Proverbs 16:18 ~ "Pride goes before destruction, a haughty spirit before a fall." This particular verse came up at a Bible study I was at last night. The group was finishing up 1 Samuel and discussing King Saul and how his pride got in the way of trusting God. We also discussed how pride is actually the center of all sin and even depression. I found this to be an interesting perspective because one tends to think that depression stems from a lack of confidence, but it can actually come from thinking to highly of oneself. Discussion also swirled around whether we can truly be happy for another's success, which happened to be an idea I had been considering on my drive down to Bible study.
As a runner, you always strive to achieve certain goals and when you feel them slipping out of reach while other runners achieve them, you find yourself partly wishing that it was you in the midst of the excitement and but still finding the ability to be happy for their accomplishments. The root of that temporary hope for the focus to be shifted onto oneself is pride, whether we want to admit to it or not. Nobody ever wants to admit to being prideful, but it happens to everybody because it is in our sin nature. Romans 7:19 says, "For what I do is not the good I want to do; no, the evil I do not want to do--this I keep on doing." Understandably, we want to do that which is good, but we must overcome our sin nature, which means that we must defeat Satan so that he does not control our minds and actions.

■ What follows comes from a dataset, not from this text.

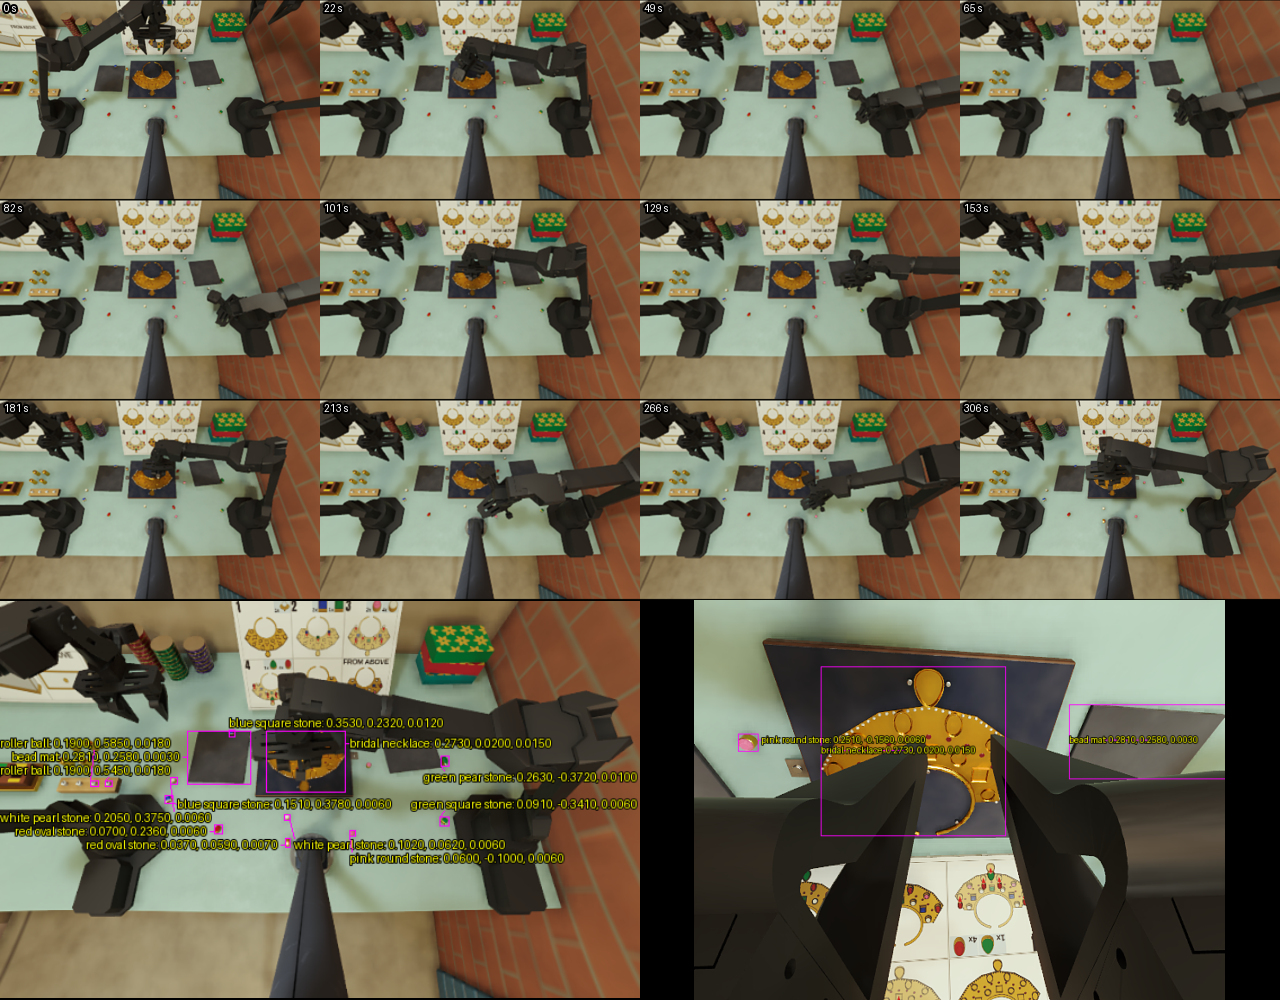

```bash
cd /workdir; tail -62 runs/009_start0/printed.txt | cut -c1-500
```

I had a very intense struggle on my run this morning with Satan, and I hate to admit that he got the better of me. Instead of trusting God to take care of me, I had taken a step back to my old ways and was relying on my own abilities to get me through to the end. This led to me feeling utterly defeated over the course of the 10 miles on a frigid run with my professor. To make matters worse, my health was still on the mend from my fever on Thursday and I was super congested, making breathing the cold air extremely difficult. Couple that with legs that did not feel like they had any sense of the word "turnover" and I was left teetering on the verge of despair and questioning whether running a marathon on May 15th was even going to be possible. I trudged along the entire way and finished in 1 hour and 30 minutes; the most miserable 90 minutes I have had in a very long time.
After my run, I had many things going through my head. I talked out these feelings with my brother, roommate, and training partners and they all came to the same conclusion. I should focus on the fact that I was able to finish a 10 mile run after not being healthy all week and not running in 6 days. As much as I really wanted to wallow in my own self pity, I knew that they were right. And I was able to think back to short periods in the run where I felt okay, and that was when I had lyrics from the Kutless song "It is Well" going through my head.
I do believe that today was a necessary learning experience. It was positive in the sense that I know I can still run even while I am recovery from a bad cold. That also reminds me that I need to fully recover my health and that it is important to be able to breathe to make running easier. I also need to not focus on past accomplishments and how easy running used to and not let my pride lead me down the road of depression. I am very thankful that I was able to avoid tumbling down into that dark abyss, and I would like to keep it that way. I just have to take it one day at a time and leave the negative from today behind so that I do not ruin my mindset for the rest of the week and future training sessions. I plan on working on building a stronger relationship with God and desperately trying to remind myself that He is the one that I need to turn to, and it is human to forget such a concept.
I am going to leave you with a passage that I opened to in the book "Pure Gold". The words are originally from an old hymnal, but they were very fitting and comforting.
Be still, my soul: the Lord is on thy side.
Bear patiently the cross of grief or pain.
Leave to thy God to order and provide;
In every change, He faithful will remain.
Be still, my soul: thy best, thy heavenly Friend
Through thorny ways leads to a joyful end.